FTR: SCI for July remains near neutral

FTR: SCI for July remains near neutral

FTR’s Shippers Conditions Index (SCI) for July, showing a miniscule improvement from June, remains at a near neutral reading of -0.1, the firm reports.

The index will continue to hover around equilibrium until early 2017 when steady increases in regulatory drag will increase trucking costs due to tightened capacity.  The additional regulations queued up affecting the trucking industry could make conditions for shippers much worse toward the end of 2017. 

FTR July Shippers Conditions Index
FTR July Shippers Conditions Index

The Shippers Conditions Index is a compilation of factors affecting the shippers transport environment.  Any reading below zero indicates a less-than-ideal environment for shippers.  Readings below -10 signal conditions for shippers are approaching critical levels, based on available capacity and expected costs.  Details of the factors affecting the July Shippers Conditions Index, along with an update from the regulatory front, are found in the September issue of FTR’s Shippers Update published Sept. 6, 2016.

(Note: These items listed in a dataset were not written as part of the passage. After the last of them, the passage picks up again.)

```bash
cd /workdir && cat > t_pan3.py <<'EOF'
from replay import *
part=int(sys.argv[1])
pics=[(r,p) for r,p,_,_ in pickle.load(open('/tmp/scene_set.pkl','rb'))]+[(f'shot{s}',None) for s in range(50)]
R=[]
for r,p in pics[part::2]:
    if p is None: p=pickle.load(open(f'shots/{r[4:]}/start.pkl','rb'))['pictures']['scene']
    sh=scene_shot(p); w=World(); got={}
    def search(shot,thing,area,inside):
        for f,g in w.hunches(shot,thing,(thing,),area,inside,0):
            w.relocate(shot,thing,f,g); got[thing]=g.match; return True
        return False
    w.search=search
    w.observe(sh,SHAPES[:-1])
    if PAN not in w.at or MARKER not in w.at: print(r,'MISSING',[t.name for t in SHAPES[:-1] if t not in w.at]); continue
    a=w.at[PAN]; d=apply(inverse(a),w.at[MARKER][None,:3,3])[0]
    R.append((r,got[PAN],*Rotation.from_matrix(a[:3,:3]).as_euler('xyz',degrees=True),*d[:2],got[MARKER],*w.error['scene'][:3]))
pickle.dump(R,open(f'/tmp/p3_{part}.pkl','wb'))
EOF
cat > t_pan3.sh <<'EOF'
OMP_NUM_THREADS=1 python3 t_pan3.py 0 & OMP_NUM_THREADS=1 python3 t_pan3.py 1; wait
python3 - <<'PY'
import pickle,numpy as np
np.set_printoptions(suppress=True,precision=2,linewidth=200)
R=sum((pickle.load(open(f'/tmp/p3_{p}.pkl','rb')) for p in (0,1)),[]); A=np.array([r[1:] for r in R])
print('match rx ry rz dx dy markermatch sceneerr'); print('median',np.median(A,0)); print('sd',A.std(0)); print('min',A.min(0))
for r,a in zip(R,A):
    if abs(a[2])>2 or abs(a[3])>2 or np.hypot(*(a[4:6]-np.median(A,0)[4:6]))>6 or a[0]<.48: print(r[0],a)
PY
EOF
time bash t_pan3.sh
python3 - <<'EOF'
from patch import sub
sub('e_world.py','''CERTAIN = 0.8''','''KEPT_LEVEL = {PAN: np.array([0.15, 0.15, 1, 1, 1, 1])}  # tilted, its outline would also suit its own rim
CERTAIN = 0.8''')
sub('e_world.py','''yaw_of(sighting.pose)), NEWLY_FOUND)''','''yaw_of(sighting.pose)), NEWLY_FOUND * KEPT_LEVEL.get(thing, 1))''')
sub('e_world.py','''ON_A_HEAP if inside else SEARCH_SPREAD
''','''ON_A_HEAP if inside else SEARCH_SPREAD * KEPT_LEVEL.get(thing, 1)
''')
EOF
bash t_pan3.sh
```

Jonathan Starks, COO at FTR, said: “U.S. shippers have been enjoying a relatively benign transportation market over the last 12 months, as indicated by the near-neutral numbers of the July Shippers Conditions Index. Those conditions will continue for most of 2016 before shifting as we move into 2017. It is a concern that inventory levels continue to remain elevated, but there seems to be little pressure to significantly reduce them in the near-term. Combine that with sluggish manufacturing activity, which has been only partially offset by strength from consumers, and you end up with a freight environment that hasn’t grown strong enough for carriers to remain fully utilized. Without that tight capacity, carriers have been unable to apply upward pressure on pricing. So far, shippers have benefited as a result; however, our expectations of a change in the market for 2017 still remain in place. This will not be an economic change, but rather a regulatory burden on fleets that will reduce capacity and could tighten the marketplace significantly. If that occurs in late 2017 we could see a quick reversal of the price drops that have occurred over the last year.”